For the three months ended March 31, 2021 and 2020, the accounts of the Chongqing CAT9 were maintained, and its financial statements were expressed, in RMB.  Such financial statements were translated into USD in accordance with the Foreign Currency Matters Topic of the Codification (ASC 830), with the RMB as the functional currency.  According to the Codification, all assets and liabilities were translated at the current exchange rate at respective balance sheets dates, members’ capital are translated at the historical rates and income statement items are translated at the average exchange rate for the period. The resulting translation adjustments are reported under other comprehensive income in accordance with the Comprehensive Income Topic of the Codification (ASC 220), as a component of members’ capital.  Transaction gains and losses are reflected in the income statement.

 

Comprehensive Income

The Company uses SFAS 130 “Reporting Comprehensive Income” (ASC Topic 220).  Comprehensive income is comprised of net income and all changes to the statements of members’ capital, except those due to investments by members, changes in paid-in capital and distributions to members.
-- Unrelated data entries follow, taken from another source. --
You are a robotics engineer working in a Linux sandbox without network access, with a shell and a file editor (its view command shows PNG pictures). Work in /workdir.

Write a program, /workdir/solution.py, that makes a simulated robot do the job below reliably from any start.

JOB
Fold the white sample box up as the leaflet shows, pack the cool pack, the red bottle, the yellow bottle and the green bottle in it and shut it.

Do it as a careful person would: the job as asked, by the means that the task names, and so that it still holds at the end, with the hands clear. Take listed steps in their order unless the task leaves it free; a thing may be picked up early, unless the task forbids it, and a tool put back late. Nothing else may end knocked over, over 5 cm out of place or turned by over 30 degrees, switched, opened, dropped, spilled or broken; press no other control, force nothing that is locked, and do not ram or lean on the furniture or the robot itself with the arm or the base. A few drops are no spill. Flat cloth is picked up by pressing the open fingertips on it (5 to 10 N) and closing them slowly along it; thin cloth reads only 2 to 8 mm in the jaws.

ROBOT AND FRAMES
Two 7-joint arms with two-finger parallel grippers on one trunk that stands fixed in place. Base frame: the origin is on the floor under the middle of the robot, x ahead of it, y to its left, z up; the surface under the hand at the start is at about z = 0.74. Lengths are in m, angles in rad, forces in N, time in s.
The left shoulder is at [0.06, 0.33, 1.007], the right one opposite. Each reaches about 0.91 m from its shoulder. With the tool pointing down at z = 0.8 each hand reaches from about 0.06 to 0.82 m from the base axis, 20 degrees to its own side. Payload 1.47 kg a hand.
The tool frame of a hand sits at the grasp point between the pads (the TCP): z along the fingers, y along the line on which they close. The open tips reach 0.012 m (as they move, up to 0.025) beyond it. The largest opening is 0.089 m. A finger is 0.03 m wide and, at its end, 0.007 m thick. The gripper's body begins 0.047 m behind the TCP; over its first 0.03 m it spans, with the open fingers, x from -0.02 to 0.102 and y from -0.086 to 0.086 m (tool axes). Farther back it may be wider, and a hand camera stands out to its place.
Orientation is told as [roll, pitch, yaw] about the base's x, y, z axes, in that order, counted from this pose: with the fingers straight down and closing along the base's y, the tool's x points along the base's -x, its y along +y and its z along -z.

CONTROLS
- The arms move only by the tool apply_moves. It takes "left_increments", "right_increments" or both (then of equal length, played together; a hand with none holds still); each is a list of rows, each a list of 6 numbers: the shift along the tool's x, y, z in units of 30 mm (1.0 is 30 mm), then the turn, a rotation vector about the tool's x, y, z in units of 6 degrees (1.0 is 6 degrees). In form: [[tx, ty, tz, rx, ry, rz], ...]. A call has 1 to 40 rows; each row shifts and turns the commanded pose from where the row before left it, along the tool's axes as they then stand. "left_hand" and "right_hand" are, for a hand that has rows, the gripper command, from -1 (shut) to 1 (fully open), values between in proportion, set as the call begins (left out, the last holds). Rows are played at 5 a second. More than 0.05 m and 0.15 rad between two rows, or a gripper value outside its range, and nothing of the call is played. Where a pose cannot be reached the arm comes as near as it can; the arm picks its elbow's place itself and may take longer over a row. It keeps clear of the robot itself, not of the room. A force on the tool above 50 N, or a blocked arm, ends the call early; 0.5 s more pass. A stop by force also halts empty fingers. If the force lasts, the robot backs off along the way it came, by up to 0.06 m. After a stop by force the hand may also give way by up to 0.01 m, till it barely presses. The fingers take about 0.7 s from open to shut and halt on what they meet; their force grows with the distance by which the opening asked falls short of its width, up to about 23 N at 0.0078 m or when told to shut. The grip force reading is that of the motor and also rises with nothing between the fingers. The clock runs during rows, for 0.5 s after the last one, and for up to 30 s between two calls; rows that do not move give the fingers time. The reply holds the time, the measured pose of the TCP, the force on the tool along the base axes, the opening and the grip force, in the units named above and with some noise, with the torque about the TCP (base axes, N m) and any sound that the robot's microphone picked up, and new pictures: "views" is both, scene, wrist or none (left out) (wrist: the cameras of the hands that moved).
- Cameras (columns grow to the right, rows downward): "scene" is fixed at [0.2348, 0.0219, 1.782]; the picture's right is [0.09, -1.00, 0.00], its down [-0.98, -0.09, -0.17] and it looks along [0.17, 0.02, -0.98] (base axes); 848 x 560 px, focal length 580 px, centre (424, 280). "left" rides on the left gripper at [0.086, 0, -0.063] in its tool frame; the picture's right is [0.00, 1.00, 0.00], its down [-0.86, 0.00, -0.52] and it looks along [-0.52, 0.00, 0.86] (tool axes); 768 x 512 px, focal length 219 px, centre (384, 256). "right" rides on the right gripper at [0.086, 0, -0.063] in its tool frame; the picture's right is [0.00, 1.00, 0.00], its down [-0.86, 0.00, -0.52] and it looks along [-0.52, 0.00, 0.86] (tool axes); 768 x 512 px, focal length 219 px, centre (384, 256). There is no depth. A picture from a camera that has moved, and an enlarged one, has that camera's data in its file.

Comprehensive income for the three months ended March 31, 2021 and 2020 is included net income and foreign currency translation adjustments.

 

Use of Estimates

The preparation of financial statements in conformity with accounting principles generally accepted in the United States of America requires the Company to make estimates and judgments that affect the reported amounts of assets and liabilities, revenues and expenses, and related disclosures of contingent assets and liabilities. These estimates and judgments are based on historical information, information that is currently available to the Company and on various other assumptions that the Company believes to be reasonable under the circumstances. Actual results could differ from those estimates.

 

Cash and Cash Equivalents

Cash and cash equivalents include cash in hand and cash in time deposits, certificates of deposit and all highly liquid instruments with original maturities of three months or less.

 

NOTE 3 – SIGNIFICANT CONCENTRATION

 

Credit Risk

 

Financial instruments which potentially expose the Company to concentrations of credit risk consist of cash and accounts receivable as of March 31, 2021 and December 31, 2020. The Company performs ongoing evaluations of its cash position and credit evaluations to ensure collections and minimize losses.

 

The major part of the Company’s cash at March 31, 2021 and December 31, 2020 is maintained at financial institutions in the PRC which provide insurance on deposit for no more than 500,000 yuan for each depositor in a bank.  The Company has not experienced any losses in such accounts and believes it is not exposed to significant credit risk in this area.

 

 10 
 

Geographic Concentration

 

For the three months ended March 31, 2021 and 2020, the Company’s sales were mainly made to customers located in the PRC. In addition, total accounts receivables as of March 31, 2021 and December 31, 2020 also arose from customers located in the PRC.

 

Major parts of net assets of the Company are also located in the PRC.

 

Customer Concentration

 

The following table sets forth information as to the revenue derived from those customers that accounted for more than 10% of our revenue for the year ended March 31, 2021:

  Amount %
 Zhejiang Quku Supply Chain Management Co., Ltd $123,081   48%
 Sichuan Songxiang Times Science and Technology Co., Ltd                      $48,071   19%
 Mingtong Chongqing Agricultural Technology Development Co., Ltd                $27,122   11%

 

 

The following table sets forth information as to the accounts receivable derived from those customers that accounted for more than 10% of our accounts receivable as of March 31, 2021:

 

  Amount %
Sichuan Songxiang Times Science and Technology Co., Ltd                        $19,753   38%
Mingtong Chongqing Agricultural Technology Development Co., Ltd            $12,972   25%

 

 

NOTE 4 – ACCOUNTS RECEIVABLE

 

Account receivables consist of the following:

 

  

March 31,

2021

 

December 31, 

2020

Accounts receivable $51,747  $12,824 
Less: allowance for doubtful accounts  —     —   
         
Accounts receivable, net $51,747  $12,824 

 

NOTE 5 – INVENTORIES

 

Inventories consist of the following:

 

  March 31,
2021
 December 31, 
2020
Raw materials and parts $59,015  $66,089 
Finished goods  200,318   248,571 
Total  259,333   314,660 
Less: allowance for inventory reserve  —     (7,687)
Total inventory, net $259,333  $306,973 


NOTE 6 — PROPERTY AND EQUIPMENT

 

Property and equipment are summarized as follows:

 

  

March 31,

2021

 

December 31,

2020

Equipment $15,019  $15,074 
Automobile  36,232   36,366 
Acer Truncatum saplings  229   230 
Total property and equipment  51,480   51,670 
Less accumulated depreciation  (41,812)  (39,443)
Property and equipment, net $9,668  $12,227 

 11 
 

Depreciation expense was $2,124 and $3,057 for the three months ended March 31, 2021 and 2020, respectively.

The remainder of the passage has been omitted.